Я, конечно, насел на него, и кое-что раскопал.
***
Высоко над мысом, возле маяка, стоят каменный крест и часовня. В ней на деревянных досках вырезаны имена пропавших в море рыбаков, для молитвы и поминания. Но есть и другая доска, поставленная снаружи, на которой значатся имена некрещеных, иноверцев и умерших «неправильной» смертью, которых неудобно упоминать в часовне, но и без помина оставить как-то не по-людски.
Последним на этой доске вырезан Иван Лежнев, про которого я знал пару необычных вещей. Он пропал в море лет десять назад.
«Сгинул» - сказал Радован непочтительно. - «Он и есть отец этой девки. А кто мать, неведомо». «Как это?» - удивился я, ибо обычно бывает наоборот. «Привез ее Бог весть откуда. Сам пропадал три года, вернулся и ее привез из моря». «Из моря?» «Ну, или не знаю откуда. Не с нашего побережья, точно».
Иван был владельцем самой необычной лодки в заливе. Она очень походила на ладью или челн, с несколькими веслами, высоким носовым украшением и местом для кормщика, которого называли старшим. Иван и был старшим, а в команду себе набирал всякую шваль.
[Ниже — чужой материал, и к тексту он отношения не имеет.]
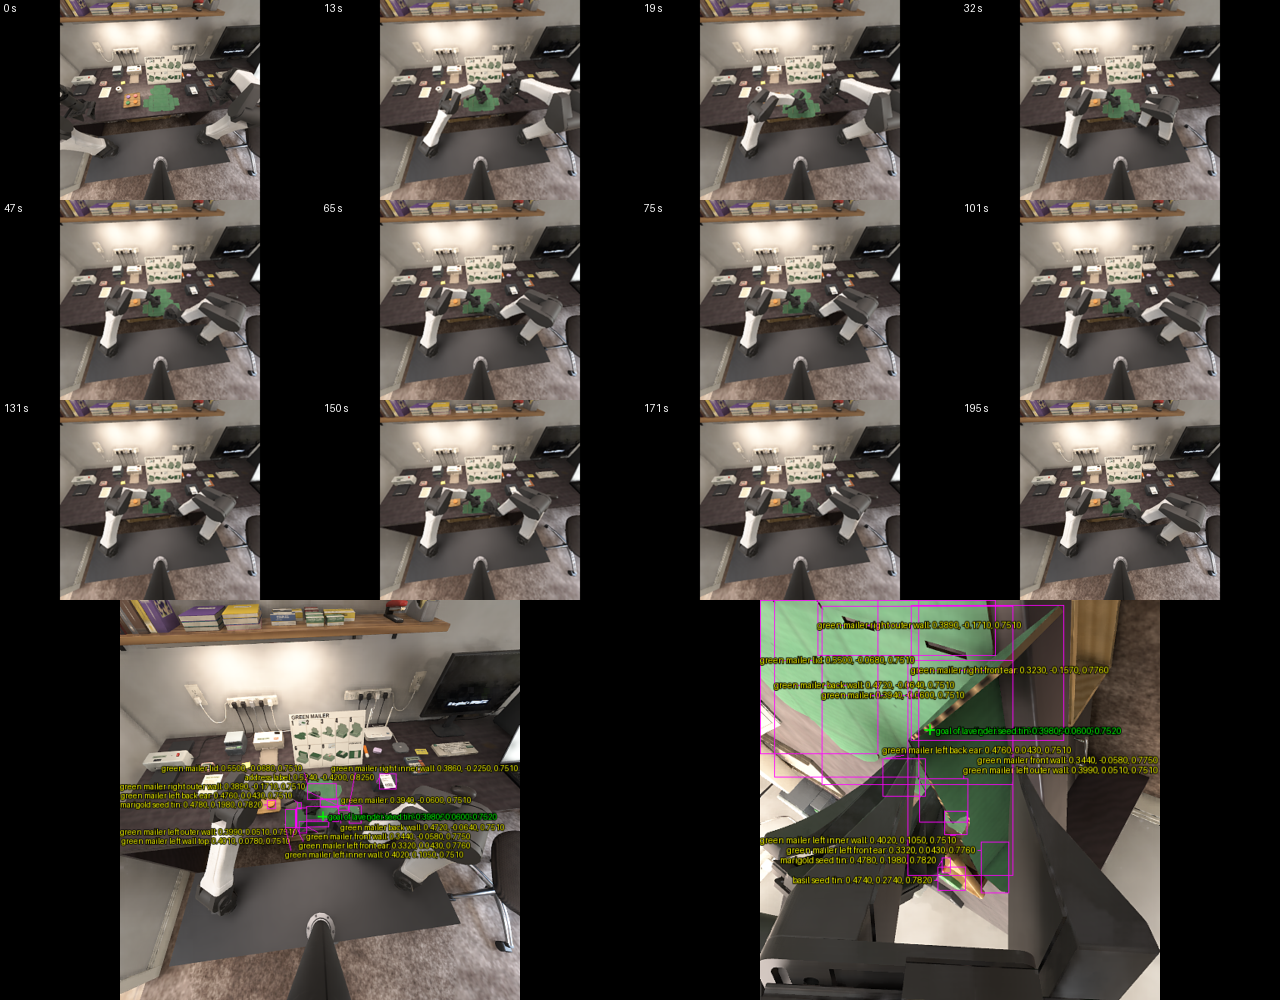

Ни один из порядочных рыбаков с ним дела не имел, только самые пропащие пьяницы. Всего в команде Ивана было не более восьми человек, которые часто менялись, то ли Иван их выгонял на берег, то ли… Всякое могло говориться, но по пропавшим никто розыск не объявлял.
Промышлял он у Северных камней, там, куда никто не ходит. Это настоящий лабиринт из скал и крошечных островов в море. Течение и волны там такие, что надо быть очень уверенным в себе шкипером, чтобы отважиться хоть на полдня забрести туда. Место это представляет собой просто-напросто старое корабельное кладбище. Чем он там занимался, никто не знает. Не рыбной ловлей, разве что для пополнения провианта. Но и вряд ли он обшаривал затонувшие суда в поисках сокровищ - это занятие для богатых бездельников, пустое и безнадежное. В общем, темная он был личность.
Пропал вместе со своей лодкой и командой. А дочку его усыновил Янчо, наиболее близкий ему человек. Когда-то они были кумовья, или свойственники.
Что ж, тоже романтическая история. Сиротка, ждущая от моря ответа, не может не вызывать сочувствия. Она помогала нам распутывать, сушить и чинить сети.
А мы занимались, как говорил Радован, разведкой. На севере всегда было богато калканом, большой, круглой как колесо и очень вкусной камбалой, которую здесь ловят все, кому не лень. Для местного люда эта рыба составляет один из источников дохода. Калкан может достигать до метра в длину (или, точнее, в диаметре, поскольку почти совершенно круглый) и килограммов пятнадцати-семнадцати весом. Его мясо пользуется огромным спросом у гурманов. Поймав всего пару больших калканов на продажу, рыбак может обеспечить себя на месяц вперед.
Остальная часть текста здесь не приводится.